Pulsable Nd:YAG lasers are well suited for manufacturing miniature and highly precise medical devices, instruments, and implants. Conventional machining manufacturing processes usually can't handle the unusual geometries and hard-to-machine materials of such components. Nd:YAG machines, however, tackle cutting, welding, and marking of medical devices made from materials including stainless steel, platinum, gold, and titanium.

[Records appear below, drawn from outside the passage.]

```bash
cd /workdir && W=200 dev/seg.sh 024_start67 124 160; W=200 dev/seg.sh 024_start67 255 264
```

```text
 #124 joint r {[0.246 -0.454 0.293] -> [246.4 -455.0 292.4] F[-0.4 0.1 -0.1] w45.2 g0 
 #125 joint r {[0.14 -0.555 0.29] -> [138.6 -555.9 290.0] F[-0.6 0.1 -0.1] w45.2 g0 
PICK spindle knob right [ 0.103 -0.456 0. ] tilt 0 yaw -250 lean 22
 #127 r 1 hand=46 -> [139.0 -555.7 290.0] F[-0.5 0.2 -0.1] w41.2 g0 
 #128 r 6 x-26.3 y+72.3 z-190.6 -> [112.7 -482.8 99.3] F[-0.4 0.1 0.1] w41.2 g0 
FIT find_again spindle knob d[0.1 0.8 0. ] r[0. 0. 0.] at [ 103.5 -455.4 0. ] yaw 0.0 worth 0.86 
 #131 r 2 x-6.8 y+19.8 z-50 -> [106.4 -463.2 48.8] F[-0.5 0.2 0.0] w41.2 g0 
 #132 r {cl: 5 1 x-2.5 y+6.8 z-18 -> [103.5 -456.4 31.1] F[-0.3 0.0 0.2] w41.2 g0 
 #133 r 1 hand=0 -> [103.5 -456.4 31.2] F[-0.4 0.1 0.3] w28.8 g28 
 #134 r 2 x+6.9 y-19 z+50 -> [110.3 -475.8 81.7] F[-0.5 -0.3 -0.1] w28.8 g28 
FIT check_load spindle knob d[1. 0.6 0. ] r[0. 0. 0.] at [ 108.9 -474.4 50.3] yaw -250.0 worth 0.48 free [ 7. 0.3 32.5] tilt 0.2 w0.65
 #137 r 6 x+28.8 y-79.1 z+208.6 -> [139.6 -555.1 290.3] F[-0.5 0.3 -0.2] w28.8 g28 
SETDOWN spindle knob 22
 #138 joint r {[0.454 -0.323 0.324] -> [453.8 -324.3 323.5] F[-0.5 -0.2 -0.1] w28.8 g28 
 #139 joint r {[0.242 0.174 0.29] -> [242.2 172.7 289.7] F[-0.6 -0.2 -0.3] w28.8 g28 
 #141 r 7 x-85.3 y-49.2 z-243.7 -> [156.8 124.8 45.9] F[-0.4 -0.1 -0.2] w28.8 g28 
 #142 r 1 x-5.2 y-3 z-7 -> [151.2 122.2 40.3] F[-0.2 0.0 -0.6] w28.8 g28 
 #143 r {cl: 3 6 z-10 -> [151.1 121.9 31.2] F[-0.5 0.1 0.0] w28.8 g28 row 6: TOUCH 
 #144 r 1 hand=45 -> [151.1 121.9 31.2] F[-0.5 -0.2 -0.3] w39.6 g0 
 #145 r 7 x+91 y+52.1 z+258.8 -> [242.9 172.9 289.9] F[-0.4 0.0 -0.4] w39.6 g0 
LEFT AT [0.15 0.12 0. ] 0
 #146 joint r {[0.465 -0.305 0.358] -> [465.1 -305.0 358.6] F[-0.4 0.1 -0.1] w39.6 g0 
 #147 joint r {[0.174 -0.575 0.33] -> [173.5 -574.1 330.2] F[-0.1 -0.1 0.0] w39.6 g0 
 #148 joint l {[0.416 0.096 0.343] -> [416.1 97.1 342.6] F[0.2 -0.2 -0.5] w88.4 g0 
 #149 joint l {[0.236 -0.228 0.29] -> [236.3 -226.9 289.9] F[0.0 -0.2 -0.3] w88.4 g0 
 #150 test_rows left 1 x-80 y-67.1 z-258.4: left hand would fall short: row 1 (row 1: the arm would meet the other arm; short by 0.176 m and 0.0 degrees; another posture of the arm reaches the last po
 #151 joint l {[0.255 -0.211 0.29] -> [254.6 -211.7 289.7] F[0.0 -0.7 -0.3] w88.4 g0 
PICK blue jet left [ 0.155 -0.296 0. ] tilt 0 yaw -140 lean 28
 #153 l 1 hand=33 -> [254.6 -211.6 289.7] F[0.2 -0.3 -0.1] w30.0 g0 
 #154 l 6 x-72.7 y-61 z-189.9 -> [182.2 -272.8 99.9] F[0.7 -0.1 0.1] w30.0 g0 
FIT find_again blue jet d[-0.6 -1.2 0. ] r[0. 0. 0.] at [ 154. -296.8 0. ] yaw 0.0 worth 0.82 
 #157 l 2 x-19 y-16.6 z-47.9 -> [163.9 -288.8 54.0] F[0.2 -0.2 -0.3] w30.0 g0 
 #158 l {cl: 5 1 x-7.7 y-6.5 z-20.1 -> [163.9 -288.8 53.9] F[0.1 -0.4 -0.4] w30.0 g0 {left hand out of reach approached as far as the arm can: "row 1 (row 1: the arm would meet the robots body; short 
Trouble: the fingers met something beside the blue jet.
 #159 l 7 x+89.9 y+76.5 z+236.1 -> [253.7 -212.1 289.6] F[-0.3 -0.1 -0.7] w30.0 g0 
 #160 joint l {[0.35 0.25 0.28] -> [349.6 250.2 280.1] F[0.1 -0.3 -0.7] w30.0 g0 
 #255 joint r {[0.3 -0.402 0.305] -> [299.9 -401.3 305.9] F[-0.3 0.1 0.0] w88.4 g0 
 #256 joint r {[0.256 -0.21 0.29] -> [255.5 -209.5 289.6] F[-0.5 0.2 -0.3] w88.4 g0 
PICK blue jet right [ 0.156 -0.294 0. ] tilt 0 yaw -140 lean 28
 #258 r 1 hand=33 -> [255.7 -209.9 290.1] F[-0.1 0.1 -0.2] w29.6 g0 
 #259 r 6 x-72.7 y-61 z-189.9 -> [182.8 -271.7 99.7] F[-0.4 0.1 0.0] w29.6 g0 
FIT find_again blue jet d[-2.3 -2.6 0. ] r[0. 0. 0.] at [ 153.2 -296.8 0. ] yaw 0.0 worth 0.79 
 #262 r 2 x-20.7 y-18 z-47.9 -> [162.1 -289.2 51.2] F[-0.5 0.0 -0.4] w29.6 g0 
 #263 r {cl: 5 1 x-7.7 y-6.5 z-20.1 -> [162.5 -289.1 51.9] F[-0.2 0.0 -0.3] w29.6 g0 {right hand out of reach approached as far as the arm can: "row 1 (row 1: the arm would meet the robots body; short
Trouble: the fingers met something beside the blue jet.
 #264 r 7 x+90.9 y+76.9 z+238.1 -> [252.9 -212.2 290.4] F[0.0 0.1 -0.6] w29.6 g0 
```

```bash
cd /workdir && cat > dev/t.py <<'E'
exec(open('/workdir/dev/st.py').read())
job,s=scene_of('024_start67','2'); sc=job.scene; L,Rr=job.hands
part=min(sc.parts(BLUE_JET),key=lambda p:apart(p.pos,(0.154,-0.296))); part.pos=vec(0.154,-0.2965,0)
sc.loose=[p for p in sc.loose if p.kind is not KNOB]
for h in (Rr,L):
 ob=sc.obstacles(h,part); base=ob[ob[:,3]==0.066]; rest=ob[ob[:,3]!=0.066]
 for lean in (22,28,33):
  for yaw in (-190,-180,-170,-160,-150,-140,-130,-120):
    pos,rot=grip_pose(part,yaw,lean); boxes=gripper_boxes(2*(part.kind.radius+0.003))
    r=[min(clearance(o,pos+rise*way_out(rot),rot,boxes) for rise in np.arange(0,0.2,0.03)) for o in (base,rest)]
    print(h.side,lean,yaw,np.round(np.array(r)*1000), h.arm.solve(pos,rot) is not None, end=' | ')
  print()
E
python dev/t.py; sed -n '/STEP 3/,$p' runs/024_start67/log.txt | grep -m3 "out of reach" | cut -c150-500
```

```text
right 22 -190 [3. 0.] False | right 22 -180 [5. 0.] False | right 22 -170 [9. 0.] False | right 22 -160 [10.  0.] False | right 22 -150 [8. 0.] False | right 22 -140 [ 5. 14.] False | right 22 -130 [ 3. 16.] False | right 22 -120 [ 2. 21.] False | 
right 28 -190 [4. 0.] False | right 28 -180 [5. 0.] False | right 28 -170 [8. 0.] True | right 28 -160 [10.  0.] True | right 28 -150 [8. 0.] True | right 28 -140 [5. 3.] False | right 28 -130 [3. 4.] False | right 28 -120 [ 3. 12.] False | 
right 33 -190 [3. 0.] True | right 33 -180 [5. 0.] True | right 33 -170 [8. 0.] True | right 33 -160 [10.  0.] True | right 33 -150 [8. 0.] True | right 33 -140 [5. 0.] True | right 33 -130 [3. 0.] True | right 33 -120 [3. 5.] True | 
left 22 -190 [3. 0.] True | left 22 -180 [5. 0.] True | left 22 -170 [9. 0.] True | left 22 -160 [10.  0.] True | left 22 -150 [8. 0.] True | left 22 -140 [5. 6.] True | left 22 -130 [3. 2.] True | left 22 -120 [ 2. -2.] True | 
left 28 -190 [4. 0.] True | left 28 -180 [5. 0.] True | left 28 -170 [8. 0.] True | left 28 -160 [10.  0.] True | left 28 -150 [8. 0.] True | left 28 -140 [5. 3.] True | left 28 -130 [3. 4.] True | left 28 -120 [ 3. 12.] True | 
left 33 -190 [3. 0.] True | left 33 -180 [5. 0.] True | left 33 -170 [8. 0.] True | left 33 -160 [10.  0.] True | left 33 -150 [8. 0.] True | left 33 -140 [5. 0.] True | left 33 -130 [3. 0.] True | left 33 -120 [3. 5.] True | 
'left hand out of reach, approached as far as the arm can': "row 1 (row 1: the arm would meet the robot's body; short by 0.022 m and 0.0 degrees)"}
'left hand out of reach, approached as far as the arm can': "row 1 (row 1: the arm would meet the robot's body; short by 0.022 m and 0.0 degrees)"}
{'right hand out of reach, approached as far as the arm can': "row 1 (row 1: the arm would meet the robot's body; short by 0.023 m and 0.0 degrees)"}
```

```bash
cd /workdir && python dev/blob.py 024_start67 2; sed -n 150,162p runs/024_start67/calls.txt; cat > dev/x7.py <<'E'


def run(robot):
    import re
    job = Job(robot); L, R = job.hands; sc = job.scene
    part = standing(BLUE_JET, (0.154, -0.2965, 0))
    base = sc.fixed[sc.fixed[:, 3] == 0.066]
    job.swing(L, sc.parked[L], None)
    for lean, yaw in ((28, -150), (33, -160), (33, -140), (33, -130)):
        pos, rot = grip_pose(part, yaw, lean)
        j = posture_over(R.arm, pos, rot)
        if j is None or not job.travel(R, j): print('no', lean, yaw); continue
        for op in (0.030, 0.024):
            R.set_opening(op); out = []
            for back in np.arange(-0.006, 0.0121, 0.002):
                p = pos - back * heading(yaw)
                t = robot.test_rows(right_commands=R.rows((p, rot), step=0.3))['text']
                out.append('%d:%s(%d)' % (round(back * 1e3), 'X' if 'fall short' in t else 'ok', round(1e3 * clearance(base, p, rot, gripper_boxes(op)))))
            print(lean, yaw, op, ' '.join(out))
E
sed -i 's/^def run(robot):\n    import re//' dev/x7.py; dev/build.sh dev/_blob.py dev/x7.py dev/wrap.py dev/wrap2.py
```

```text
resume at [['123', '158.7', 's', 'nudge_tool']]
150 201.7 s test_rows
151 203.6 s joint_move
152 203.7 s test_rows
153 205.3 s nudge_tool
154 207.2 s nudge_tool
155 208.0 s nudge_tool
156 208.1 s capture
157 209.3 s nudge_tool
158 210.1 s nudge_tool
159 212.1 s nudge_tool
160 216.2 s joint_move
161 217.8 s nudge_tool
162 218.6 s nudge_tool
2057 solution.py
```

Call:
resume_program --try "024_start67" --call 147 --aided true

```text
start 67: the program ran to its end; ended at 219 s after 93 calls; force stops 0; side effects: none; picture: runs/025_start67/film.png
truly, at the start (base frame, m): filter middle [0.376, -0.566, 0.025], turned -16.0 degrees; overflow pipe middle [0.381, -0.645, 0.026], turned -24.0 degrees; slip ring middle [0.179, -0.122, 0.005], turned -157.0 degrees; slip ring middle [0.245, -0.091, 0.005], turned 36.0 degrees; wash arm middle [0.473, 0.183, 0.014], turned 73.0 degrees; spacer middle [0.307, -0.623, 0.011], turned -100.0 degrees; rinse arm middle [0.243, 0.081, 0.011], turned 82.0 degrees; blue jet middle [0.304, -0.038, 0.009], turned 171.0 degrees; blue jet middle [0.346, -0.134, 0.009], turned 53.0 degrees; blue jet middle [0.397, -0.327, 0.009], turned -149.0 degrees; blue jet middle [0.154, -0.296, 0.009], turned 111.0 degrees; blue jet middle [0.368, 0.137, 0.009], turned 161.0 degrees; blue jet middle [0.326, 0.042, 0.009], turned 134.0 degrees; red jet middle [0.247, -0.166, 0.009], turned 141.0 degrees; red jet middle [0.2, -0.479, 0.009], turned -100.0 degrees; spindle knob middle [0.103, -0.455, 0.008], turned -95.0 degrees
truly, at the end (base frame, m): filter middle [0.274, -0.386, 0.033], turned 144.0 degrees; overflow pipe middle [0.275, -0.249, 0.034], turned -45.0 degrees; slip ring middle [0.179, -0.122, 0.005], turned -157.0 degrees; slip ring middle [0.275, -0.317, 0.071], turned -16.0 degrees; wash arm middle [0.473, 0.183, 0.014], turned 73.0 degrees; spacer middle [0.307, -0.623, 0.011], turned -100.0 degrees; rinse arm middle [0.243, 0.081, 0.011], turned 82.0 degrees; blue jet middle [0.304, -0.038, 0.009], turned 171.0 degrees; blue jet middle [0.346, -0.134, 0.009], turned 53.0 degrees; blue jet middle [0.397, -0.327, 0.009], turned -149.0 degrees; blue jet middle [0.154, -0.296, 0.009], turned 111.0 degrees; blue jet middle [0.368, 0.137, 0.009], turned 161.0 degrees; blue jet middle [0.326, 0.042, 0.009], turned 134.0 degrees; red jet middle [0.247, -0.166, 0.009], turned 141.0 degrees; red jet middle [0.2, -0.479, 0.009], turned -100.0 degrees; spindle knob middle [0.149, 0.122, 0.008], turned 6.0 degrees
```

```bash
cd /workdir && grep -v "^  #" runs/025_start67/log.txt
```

And, better yet, they do so with high flexibility for product variety and small lot sizes. For example, a laser can be shared among several workstations for various component and sub-component processing, such as spot welding to secure electrical contact inside a pacemaker. Nd:YAG lasers feature a small focus-spot size for a minimal heat-affected zone. And they leave immaculate, hygienic surfaces free from burrs, grooves, and debris. Jobs well-suited for the lasers include:

Cutting tubes

Pulsed Nd:YAGs are used in cutting tubes while fabricating endoscopic instruments. They cut both radial and non-radial tubes without damaging opposite walls. The lasers also cut unconventional 3D geometries.

Welding components

Low power, compact Nd:YAG lasers work well in welding supply tubes to endoscopes with fully automated machines where parts get fed, welded, and moved to a next operation. Semi-automated workstations provide another option in which operators manually load parts, hit the start button, and take out finished components.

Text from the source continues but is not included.